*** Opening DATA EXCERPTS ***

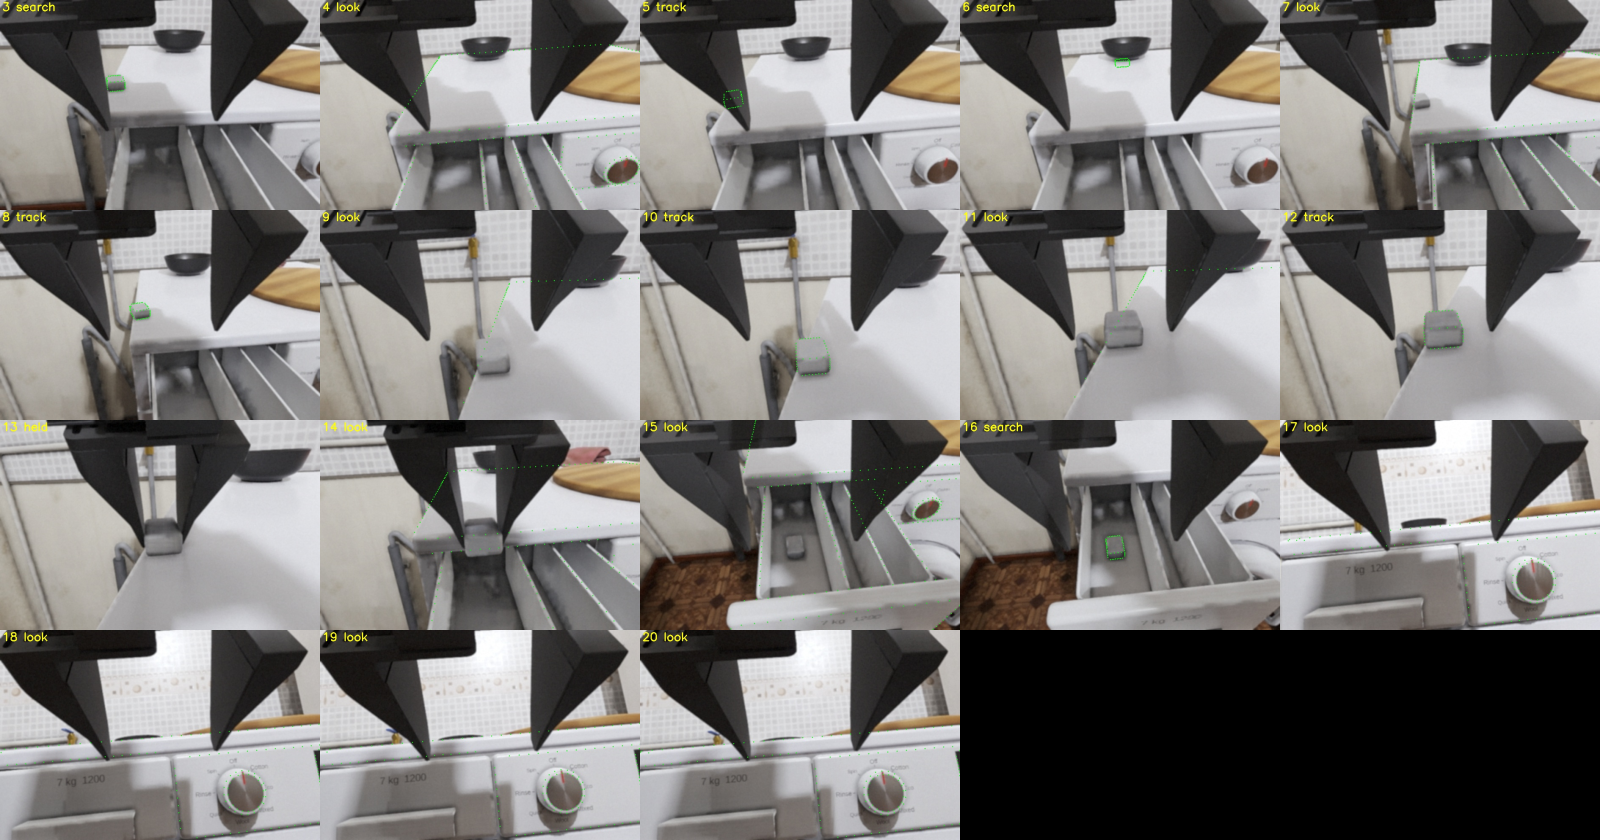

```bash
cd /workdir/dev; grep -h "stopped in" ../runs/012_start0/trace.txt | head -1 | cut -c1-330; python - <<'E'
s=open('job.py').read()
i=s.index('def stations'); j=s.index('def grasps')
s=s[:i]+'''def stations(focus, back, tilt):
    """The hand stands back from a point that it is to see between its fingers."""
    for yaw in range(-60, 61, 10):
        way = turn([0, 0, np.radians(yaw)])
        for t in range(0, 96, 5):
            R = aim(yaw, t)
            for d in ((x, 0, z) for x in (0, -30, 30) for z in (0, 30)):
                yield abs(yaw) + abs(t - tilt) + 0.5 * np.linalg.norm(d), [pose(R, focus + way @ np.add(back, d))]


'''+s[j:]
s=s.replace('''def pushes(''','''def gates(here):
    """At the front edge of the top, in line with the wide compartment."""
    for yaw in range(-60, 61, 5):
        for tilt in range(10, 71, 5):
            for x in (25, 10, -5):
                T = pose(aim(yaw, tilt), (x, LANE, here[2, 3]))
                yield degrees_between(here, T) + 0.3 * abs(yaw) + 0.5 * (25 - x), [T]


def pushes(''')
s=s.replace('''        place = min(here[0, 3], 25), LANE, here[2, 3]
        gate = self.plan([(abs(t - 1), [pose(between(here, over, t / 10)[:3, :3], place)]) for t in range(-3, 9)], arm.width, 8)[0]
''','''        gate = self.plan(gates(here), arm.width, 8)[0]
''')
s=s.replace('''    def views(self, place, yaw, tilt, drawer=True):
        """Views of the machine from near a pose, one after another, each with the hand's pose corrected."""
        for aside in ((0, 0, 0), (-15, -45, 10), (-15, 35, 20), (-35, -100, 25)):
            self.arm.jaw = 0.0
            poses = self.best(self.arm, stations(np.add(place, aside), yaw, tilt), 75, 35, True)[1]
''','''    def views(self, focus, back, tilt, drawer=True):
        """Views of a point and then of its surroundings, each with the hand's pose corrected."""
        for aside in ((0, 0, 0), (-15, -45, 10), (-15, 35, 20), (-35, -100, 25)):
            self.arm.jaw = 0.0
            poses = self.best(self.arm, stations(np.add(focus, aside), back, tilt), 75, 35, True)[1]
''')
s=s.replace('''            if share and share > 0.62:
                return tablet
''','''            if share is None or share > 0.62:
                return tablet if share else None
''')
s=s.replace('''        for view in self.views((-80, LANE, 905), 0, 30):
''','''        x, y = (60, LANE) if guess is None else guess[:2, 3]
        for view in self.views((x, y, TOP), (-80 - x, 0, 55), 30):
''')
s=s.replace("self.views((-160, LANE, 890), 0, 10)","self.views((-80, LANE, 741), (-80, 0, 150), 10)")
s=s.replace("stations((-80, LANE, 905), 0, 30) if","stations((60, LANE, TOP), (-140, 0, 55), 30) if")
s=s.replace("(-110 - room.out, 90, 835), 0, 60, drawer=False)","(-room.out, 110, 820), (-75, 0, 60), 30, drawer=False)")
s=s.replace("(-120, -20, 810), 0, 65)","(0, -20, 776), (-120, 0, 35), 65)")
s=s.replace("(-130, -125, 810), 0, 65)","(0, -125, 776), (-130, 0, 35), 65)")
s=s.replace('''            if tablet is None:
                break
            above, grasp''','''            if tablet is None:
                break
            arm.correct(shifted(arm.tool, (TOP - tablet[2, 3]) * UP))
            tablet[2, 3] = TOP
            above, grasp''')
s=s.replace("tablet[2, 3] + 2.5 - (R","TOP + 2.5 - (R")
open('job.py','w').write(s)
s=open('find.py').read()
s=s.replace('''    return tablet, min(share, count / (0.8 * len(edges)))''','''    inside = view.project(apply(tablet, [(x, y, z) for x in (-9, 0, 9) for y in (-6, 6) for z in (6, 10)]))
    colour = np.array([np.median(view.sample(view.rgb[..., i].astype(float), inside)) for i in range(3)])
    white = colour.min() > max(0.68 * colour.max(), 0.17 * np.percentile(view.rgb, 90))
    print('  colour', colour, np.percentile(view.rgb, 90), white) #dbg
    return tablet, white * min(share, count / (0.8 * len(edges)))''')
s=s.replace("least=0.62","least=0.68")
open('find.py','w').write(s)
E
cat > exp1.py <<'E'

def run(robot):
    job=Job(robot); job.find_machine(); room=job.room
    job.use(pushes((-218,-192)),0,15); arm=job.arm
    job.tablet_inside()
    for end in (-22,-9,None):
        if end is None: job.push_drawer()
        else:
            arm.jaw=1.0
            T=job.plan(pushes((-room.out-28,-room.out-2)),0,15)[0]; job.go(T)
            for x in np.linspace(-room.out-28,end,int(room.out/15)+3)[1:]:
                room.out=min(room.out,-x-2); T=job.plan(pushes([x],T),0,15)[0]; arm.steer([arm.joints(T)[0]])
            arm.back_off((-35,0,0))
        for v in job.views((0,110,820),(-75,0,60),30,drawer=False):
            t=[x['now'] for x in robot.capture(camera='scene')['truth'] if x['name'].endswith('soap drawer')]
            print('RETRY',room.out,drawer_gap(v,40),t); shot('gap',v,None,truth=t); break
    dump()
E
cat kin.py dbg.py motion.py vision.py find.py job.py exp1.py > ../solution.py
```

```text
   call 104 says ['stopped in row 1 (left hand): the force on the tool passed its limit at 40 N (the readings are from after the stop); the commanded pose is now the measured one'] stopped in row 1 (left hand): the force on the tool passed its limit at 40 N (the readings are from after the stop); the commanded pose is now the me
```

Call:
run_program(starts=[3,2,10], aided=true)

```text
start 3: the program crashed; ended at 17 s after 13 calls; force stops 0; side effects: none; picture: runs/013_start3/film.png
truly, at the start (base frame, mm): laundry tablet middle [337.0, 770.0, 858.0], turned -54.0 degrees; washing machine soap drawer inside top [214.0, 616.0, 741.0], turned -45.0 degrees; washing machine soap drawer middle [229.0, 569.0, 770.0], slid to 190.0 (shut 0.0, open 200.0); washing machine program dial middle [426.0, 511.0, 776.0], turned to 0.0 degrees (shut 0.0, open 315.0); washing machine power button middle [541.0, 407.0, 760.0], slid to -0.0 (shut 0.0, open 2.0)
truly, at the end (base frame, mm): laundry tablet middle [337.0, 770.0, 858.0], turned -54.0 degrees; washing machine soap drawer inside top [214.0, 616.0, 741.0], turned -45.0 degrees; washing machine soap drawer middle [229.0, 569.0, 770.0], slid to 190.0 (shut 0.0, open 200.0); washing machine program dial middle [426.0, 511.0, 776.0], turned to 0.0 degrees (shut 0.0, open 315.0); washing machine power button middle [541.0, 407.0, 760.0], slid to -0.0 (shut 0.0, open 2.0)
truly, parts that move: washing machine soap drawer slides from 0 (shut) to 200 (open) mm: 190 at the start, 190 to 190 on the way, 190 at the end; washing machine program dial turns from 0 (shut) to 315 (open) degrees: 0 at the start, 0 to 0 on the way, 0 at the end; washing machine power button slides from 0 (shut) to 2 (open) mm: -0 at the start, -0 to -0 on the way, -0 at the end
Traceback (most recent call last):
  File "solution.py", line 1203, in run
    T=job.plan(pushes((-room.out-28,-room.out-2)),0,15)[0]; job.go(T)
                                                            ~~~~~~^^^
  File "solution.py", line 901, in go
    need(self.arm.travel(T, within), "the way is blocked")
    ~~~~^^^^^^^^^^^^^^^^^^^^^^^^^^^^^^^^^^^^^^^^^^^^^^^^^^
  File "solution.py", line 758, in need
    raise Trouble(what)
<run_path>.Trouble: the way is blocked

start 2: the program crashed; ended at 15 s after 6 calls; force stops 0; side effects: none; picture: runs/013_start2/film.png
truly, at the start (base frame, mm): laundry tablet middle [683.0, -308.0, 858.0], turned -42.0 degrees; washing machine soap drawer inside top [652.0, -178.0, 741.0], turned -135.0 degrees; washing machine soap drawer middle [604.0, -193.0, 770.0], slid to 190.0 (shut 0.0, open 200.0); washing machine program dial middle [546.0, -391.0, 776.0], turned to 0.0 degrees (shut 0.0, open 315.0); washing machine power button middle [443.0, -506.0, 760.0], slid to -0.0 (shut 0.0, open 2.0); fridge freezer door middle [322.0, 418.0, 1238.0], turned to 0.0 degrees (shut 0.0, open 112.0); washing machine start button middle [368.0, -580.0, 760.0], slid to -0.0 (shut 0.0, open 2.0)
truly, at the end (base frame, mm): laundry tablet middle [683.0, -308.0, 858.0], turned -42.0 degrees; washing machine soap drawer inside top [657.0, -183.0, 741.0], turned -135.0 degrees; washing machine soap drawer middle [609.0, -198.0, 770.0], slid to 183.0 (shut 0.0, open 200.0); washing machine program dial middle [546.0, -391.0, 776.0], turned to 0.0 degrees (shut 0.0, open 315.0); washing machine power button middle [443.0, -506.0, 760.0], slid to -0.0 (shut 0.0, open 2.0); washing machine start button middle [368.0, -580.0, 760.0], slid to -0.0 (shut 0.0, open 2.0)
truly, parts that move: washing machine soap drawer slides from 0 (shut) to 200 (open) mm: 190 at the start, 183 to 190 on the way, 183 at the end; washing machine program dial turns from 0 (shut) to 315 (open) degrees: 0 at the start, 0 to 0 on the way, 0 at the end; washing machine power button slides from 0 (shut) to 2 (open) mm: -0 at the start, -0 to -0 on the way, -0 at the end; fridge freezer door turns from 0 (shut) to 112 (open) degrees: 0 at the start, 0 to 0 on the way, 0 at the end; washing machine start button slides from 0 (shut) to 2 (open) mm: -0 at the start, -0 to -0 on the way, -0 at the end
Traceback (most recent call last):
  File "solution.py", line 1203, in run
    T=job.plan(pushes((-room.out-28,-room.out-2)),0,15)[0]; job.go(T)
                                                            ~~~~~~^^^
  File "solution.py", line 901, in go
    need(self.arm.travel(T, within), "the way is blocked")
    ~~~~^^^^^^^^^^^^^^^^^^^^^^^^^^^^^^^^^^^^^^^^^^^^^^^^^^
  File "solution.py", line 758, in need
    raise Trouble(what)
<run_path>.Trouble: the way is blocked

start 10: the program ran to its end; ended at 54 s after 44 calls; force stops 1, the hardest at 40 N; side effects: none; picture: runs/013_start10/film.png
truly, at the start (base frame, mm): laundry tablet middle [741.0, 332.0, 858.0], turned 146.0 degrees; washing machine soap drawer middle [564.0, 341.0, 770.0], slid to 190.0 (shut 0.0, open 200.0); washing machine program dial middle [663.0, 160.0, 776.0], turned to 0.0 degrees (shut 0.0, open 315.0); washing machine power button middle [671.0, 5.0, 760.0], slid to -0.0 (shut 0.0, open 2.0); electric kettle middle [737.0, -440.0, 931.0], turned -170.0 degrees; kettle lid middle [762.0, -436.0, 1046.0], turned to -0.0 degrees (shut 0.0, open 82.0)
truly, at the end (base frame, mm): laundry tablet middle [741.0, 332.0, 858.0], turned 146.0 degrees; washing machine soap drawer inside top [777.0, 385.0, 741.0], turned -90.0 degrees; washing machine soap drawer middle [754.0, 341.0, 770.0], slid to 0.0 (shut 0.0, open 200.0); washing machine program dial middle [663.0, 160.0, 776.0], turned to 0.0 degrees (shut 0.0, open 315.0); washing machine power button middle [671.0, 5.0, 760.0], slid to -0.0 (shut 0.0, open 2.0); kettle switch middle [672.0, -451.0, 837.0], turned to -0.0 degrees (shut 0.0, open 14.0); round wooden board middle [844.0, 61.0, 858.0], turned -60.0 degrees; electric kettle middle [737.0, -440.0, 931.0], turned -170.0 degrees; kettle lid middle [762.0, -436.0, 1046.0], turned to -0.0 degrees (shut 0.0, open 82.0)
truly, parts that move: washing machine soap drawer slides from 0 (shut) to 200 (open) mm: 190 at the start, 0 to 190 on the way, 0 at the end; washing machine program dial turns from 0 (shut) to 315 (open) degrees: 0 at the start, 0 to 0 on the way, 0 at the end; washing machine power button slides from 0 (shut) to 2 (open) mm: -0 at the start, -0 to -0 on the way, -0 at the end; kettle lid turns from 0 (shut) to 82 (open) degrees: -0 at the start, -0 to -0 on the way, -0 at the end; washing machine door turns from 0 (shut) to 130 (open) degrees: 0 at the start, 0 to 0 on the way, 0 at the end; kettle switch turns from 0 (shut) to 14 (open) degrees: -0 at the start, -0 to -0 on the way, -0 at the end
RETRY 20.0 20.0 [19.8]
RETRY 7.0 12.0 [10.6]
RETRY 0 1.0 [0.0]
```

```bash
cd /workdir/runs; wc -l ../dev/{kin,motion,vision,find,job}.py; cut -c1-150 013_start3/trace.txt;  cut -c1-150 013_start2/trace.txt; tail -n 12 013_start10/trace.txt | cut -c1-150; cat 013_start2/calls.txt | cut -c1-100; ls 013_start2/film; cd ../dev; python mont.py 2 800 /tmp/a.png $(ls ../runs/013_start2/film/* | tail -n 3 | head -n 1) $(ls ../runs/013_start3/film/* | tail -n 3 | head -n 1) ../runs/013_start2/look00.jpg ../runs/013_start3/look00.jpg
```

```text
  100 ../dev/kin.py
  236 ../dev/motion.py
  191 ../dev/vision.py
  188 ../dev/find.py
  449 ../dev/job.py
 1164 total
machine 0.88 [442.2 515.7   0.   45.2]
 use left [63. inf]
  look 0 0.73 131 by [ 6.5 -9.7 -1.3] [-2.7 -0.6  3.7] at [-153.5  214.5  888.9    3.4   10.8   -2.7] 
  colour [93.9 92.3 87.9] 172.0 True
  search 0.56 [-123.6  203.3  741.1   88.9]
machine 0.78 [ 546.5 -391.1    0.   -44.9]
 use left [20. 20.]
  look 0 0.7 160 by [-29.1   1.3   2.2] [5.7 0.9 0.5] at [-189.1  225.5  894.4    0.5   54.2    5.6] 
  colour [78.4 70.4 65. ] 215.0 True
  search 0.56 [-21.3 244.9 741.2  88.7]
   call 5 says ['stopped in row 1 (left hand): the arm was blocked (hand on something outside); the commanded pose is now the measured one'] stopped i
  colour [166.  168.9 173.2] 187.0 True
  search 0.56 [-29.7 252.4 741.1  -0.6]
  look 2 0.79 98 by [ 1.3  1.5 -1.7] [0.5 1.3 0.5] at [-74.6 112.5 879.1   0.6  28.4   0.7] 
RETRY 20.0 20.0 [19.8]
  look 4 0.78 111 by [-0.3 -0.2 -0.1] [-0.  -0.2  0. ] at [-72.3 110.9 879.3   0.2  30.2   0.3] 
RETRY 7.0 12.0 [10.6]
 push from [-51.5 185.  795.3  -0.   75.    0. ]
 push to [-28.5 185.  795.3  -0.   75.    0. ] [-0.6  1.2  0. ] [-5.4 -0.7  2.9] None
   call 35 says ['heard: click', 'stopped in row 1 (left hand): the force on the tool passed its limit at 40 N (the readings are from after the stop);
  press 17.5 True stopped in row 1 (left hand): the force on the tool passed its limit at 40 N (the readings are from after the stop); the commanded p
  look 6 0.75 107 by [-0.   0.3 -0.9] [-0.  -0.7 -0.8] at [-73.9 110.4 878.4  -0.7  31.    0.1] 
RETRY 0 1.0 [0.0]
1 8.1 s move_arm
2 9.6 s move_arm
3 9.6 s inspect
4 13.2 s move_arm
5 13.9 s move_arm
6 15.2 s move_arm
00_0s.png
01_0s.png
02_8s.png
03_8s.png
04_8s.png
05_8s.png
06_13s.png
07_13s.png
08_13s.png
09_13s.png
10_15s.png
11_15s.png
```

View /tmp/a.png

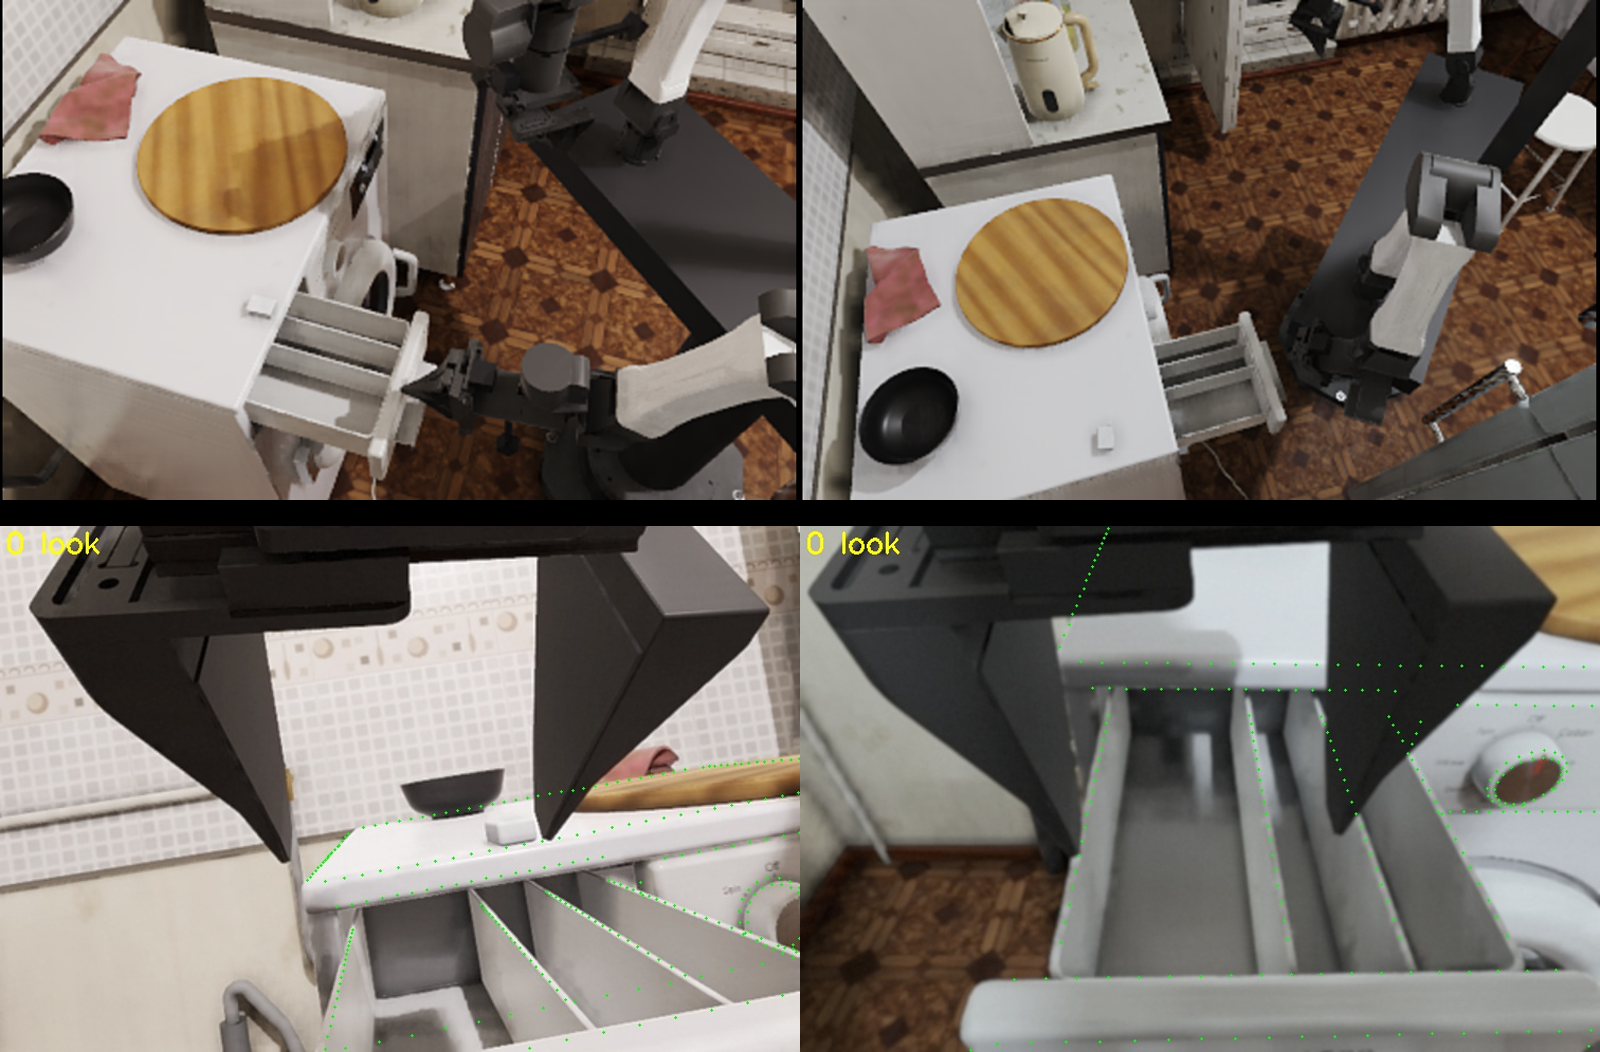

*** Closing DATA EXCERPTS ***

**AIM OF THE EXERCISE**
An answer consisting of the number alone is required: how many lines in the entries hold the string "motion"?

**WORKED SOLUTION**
3